Isso incentiva um raciocínio mais deliberado e torna o processo do agente mais transparente, o que é de grande ajuda para depuração. Quando o Archivist estava em loop, acrescentei um rascunho. Ele imediatamente começou a escrever “Pensamento: Já resumi este documento. Meu próximo passo deve ser buscar notas existentes relacionadas. Por que estou resumindo novamente?” Isso me ajudou a identificar rapidamente o loop na estrutura do meu prompt.

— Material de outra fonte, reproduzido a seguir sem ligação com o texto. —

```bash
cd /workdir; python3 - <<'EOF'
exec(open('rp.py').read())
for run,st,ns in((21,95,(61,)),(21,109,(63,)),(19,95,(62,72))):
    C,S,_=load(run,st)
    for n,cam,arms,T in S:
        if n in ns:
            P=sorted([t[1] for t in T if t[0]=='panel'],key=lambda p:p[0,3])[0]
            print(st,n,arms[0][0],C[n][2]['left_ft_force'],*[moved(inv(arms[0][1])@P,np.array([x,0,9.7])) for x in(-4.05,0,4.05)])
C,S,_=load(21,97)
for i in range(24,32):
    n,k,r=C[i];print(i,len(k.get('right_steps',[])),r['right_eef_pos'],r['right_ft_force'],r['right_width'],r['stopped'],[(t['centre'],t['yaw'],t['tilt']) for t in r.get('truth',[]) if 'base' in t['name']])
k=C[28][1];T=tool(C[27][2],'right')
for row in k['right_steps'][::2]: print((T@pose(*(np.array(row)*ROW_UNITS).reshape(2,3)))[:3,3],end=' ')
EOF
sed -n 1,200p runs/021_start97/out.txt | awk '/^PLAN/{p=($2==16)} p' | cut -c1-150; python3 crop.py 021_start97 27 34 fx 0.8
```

Tomadas de Ação para Seu Próximo Projeto de Agente

Não aumente simplesmente de forma irracional o tamanho da sua janela de contexto. Pense estrategicamente sobre o que incluir. Aqui está o que aprendi e o que estou aplicando em todos os meus novos projetos de agentes:

“`

  1. Resuma Aggressivamente a História da Conversação: Não alimente diálogos brutos além de algumas interações. Destile-os em resumos concisos e pertinentes.
  2. Implemente a Recuperação Multi-Fase: Vá além da simples busca vetorial. Gere consultas precisas, filtre rigorosamente os resultados e considere resumir os documentos recuperados no contexto da necessidade imediata do usuário.
  3. Use um “Graffietto” para Tarefas Complexas: Incentive seu agente a planejar, refletir e se autocorrigir dentro de seu contexto. Isso melhora o raciocínio e o depuração.
  4. Monitore o Uso de Tokens (e os Custos): Fique de olho em quantos tokens estão realmente indo para seus prompts. Não apenas pelo custo, mas como um indicador de um potencial inchaço do contexto. Se estiver constantemente alto, provavelmente você está agindo de forma ineficiente.
  5. Teste com “Casos de Estresse”: Não teste apenas com cenários ideais. Insira documentos irrelevantes, conversas longas e solicitações ambíguas. Veja onde sua gestão do contexto falha.

Construir agentes eficazes em 2026 não se trata apenas de escolher o modelo maior. Trata-se de ser um bibliotecário experiente para esse modelo, assegurando que ele tenha acesso exatamente às informações certas, no momento certo, no formato mais digerível. É uma arte tanto quanto uma ciência, e é onde grande parte do nosso esforço de desenvolvimento deve se concentrar.

Quais são suas estratégias para gerenciar o contexto? Você encontrou barreiras semelhantes com o inchaço do contexto? Deixe-me saber nos comentários abaixo! Até a próxima vez, boa construção!

🕒 Published:

✍️
Written by Jake Chen

AI technology writer and researcher.